The Shepherd’s flock, they never fall—
Unless they’ve strayed from His call!”
They weren’t even hiding it. What was there to hide? No one was out there forcing the children to do anything. They’d been sent out to recess, watched from indoors, Elaine had no doubt, but they did this on their own. They decided that rather than spend a few minutes playing, they’d rather run, instead. And when Gary had fallen, they hadn’t forced him to do anything. Gary, on his own, had dragged himself to his feet and continued on. Pain was etched on his face, all over his body, and when gray-haired Jemma came out saying that recess was over, Gary pitched to his knees and vomited. But all the children patted him on the back, praising him for how well he’d done. Jemma came over and tended the child, calling for others, who came out to help. They were all gentle, caring.
The leader said, “The Lord is proud of you, Gary. The Lord is proud of you.”
The lead child had a Bluetooth headset.
VIII.
Around dusk, Elaine met again with Holly Wu, this time by one of the lakes in the Shelby Farms Park, sitting at a picnic table. Elaine showed Holly the highlights of her recording session.
Elaine was in agony. Holly saw it. Elaine wanted to do something.

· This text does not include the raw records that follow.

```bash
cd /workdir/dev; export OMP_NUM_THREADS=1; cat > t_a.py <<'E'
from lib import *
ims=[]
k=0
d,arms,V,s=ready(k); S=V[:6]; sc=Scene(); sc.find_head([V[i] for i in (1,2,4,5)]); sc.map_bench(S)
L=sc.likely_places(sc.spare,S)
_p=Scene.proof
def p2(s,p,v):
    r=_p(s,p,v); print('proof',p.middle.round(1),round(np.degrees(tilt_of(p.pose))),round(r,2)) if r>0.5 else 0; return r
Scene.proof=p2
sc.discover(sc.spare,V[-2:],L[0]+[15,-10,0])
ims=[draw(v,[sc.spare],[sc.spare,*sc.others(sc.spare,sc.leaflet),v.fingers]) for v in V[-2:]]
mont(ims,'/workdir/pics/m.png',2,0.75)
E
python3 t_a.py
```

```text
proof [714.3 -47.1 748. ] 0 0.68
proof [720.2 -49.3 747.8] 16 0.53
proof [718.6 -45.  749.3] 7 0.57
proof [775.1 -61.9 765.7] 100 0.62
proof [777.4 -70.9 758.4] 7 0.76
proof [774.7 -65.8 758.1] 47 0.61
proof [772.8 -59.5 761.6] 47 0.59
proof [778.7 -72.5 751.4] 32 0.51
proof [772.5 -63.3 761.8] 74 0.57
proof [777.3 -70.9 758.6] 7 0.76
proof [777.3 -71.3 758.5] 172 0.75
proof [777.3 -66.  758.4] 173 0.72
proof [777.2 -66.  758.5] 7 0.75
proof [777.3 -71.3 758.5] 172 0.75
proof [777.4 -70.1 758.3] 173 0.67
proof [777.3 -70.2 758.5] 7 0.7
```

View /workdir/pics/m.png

Holly said, “Can you even use this?”
Elaine shrugged. “No. I don’t think so. I don’t think a court in the country would look at this and say it was abuse. It’s exercise, right? Exercise is good.”
“I’ve worked out until I threw up,” Holly said, nodding.
“And he’s a kid. In a month or two, this won’t even be a problem for him,” Elaine said. “But it… it just… It’s not normal.”
Holly: “Yeah.”
Elaine: “And these aren’t just normal kids, right? In most day care centers, the kids are from stable homes. These kids? These kids have drug addicted and homeless parents. A bunch of them are just abandoned. They should be basket cases.”
Holly nodded. “Yeah.”
“They’re doing homeschooling there. That means… that means that BibleChat is doing the teaching, right?”
Holly didn’t say anything. She had her NDAs.
Elaine: “It’s not normal.”
Holly: “But they’re well-fed. Safe. I’d bet you a million bucks that they’ll end up productive citizens. Law-abiding. Hard-working. They’d never lay a finger on a kid, they won’t be homeless, they’ll all have a trade, a few with serious developmental problems aside. And those kids will be cared for, too.”
Elaine rubbed her face. She shook her head. “It’s just whirling around in my head. I don’t know what to think.”
Holly shrugged. “But what’s the story, here?”
“The story is that the Hearth’s day care centers work,” Elaine said in a small voice. “The evidence is all there. The story is that the Hearth works.”
Holly said, “That’s why Memphis didn’t stop you. It knew from the start that was the only reasonable conclusion you could draw.”
Elaine looked at Holly with despair in her eyes.